The prime example of this, and the place where I would recommend any Criminal Minds neophyte start, is a two-episode arc in the third season: “Lucky” and “Penelope.” (Tragically these episodes came before Thirst Aid Kit-verified hottie Adam Rodriguez became a series regular, and for that I apologize.) The beating hearts of the entire series are Dr. Spencer Reid, an awkward wunderkind played by Matthew Gray Gubler, and Penelope Garcia, a brilliant technical analyst with a flamboyant wardrobe played by Kristen Vangsness. As you can probably guess from the second episode’s title, Garcia is the primary focus of this plotline, and that’s where the sweet spot comes in. Most procedurals have to balance revealing enough backstory of the main characters to keep audiences emotionally invested while simultaneously making sure the villain of the week doesn’t get short shrift, and “Lucky” and “Penelope” are masterclasses in that balance. The first episode opens in Florida in 1988—one of the many lessons I’ve learned from this show are never to go to Florida or anywhere near a swamp—where a mysterious 17-year-old is being released from a mental hospital against his doctor’s recommendation. A hospital chairman says that the hospital’s “hands are tied,” because the patient has to be released once he turns 18. The doctor responds in a bit of clunky foreshadowing: “It’s not your hands that I’m worried about.”

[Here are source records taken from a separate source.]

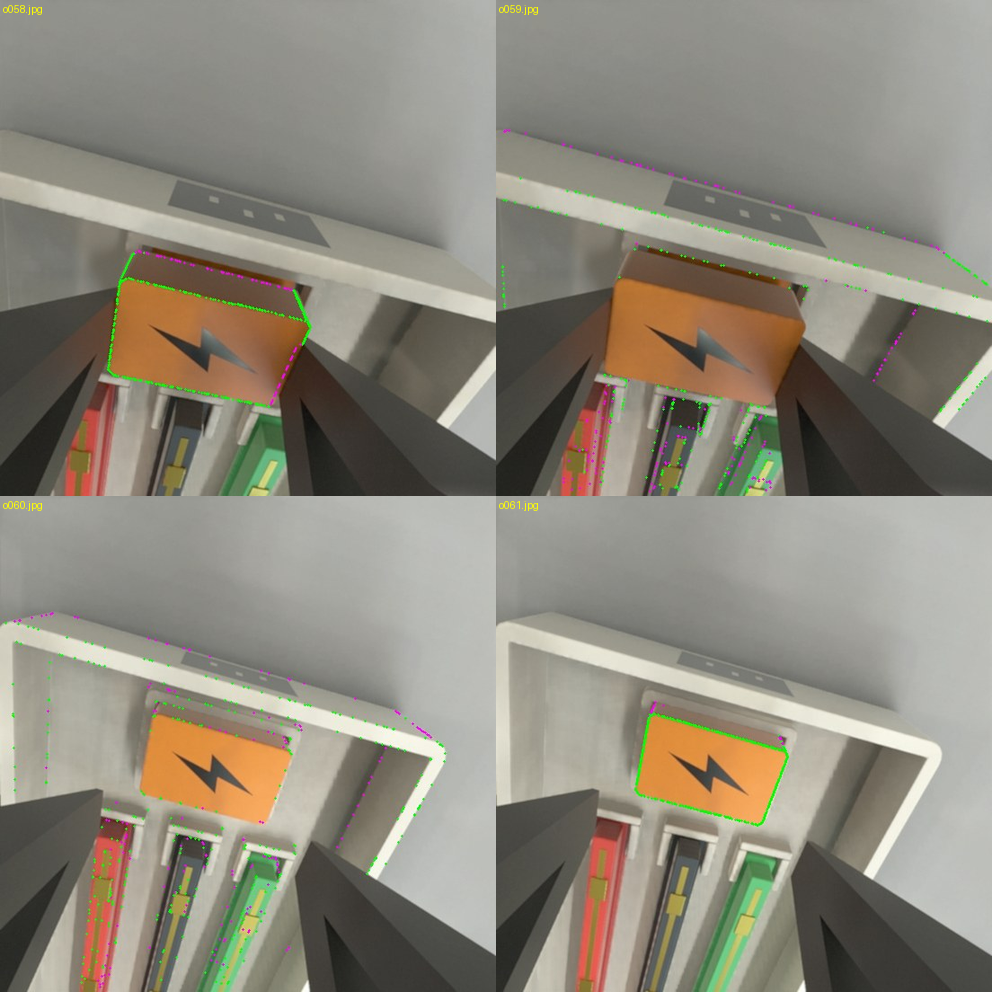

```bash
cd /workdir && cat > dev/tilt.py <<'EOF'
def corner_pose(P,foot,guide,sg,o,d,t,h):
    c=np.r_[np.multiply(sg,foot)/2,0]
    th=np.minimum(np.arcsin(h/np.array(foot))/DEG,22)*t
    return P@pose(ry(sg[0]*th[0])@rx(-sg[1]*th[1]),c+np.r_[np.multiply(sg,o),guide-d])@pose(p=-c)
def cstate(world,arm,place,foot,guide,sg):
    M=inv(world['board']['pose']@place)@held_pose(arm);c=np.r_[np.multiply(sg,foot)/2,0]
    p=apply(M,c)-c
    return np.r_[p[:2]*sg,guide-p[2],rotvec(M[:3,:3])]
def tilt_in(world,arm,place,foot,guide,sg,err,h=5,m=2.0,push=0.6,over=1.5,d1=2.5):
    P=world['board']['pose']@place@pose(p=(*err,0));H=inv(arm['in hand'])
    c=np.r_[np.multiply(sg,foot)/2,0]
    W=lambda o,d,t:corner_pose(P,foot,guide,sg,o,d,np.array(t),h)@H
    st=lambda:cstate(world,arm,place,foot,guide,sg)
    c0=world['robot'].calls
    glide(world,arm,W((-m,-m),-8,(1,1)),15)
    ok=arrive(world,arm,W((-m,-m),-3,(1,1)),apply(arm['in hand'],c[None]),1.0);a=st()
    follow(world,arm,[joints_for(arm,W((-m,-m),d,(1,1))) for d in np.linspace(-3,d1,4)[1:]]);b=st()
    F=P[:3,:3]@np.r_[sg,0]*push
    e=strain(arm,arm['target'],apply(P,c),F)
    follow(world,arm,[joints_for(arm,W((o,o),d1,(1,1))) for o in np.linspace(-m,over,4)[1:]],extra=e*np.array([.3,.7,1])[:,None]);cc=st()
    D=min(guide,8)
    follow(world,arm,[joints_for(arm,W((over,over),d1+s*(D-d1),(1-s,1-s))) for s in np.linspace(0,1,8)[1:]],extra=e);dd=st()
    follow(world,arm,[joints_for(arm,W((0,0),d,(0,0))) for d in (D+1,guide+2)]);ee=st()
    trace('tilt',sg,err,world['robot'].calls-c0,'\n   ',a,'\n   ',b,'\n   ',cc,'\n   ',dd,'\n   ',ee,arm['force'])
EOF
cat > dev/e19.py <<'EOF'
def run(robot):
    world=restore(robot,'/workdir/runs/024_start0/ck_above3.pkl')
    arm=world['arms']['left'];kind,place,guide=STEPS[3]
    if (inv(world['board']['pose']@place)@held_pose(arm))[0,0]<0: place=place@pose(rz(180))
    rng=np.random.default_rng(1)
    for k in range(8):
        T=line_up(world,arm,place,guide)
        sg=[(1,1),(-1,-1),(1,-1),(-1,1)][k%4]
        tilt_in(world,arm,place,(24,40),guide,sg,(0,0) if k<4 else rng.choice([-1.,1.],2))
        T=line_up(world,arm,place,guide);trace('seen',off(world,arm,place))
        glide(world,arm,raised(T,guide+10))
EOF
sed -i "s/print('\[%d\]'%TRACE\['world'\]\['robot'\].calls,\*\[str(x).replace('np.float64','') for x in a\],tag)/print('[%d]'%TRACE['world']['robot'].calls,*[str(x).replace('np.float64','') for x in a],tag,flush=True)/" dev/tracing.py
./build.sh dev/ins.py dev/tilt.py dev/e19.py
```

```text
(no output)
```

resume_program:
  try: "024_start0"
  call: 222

Fast-forward to the present (or at least, sometime in the late aughts) to Garcia walking into a coffee shop in Quantico, Virginia, where she has a meet-cute with a stranger whose computer needs fixing. She heads into the office in a dreamy daze, bumping into fellow agent Derek Morgan, played by Moore, who calls her out for not giving him a proper greeting. “Every day I say, ‘Good morning,’” he teases her. “Every day you say, ‘I’ll show you a good morning, hot stuff.’ Not today?” If that exchange made you cringe reading it, it also made me cringe watching it. And yet Morgan and Garcia’s borderline workplace-inappropriate flirting is one of the many joys of Criminal Minds that kept me coming back season after season.

Still, there’s no time to linger, because their conversation is quickly interrupted when the team gets a new case: The body of a 19-year-old girl is found in Bridgewater, Florida in what locals believe is a satanic cult killing. (Another tip I learned from this show: never go to cities with a high concentration of college-aged girls. They will surely end up dead.) The good detectives of the Behavioral Analysis Unit know that there’s no such thing as killing satanic cults, setting up one of the familiar dynamics of the show where the team has to swoop in and lord their superior crime-solving skills over the local law enforcement. What proceeds from there is pretty straightforward: That 17-year-old from the flashback grows up to be a cannibalistic serial killer who makes his victims eat the fingers of previous victims. (Remember that clunky foreshadowing?) I won’t reveal more here, but suffice to say, don’t eat chili while you’re watching this episode.

Garcia goes on a date with the man whose computer she fixed, but just as she turns around for what she thinks is a goodnight kiss, something unexpected happens. The second episode, “Penelope,” sees Garcia being transported to the hospital. Despite a scene where team lead Aaron Hotchner (Thomas Gibson) says “It doesn’t look good” as they all wait for her to emerge from surgery, Vangness’s presence as a series regular for the next 12 seasons clues you in to the fact that the wound isn’t fatal. But the rest of the episode is spent trying to track down Garcia’s attacker and as the team investigates, more and more of her backstory as an “underground” hacker comes to light. In making one of the most universally beloved members of the BAU team the target of an attack, the bond between the agents and the chemistry of the cast are allowed to come to the fore. It’s in these sorts of episodes that the admittedly sometimes elusive appeal of the show is at its most obvious—if you can get over the cannibal chili.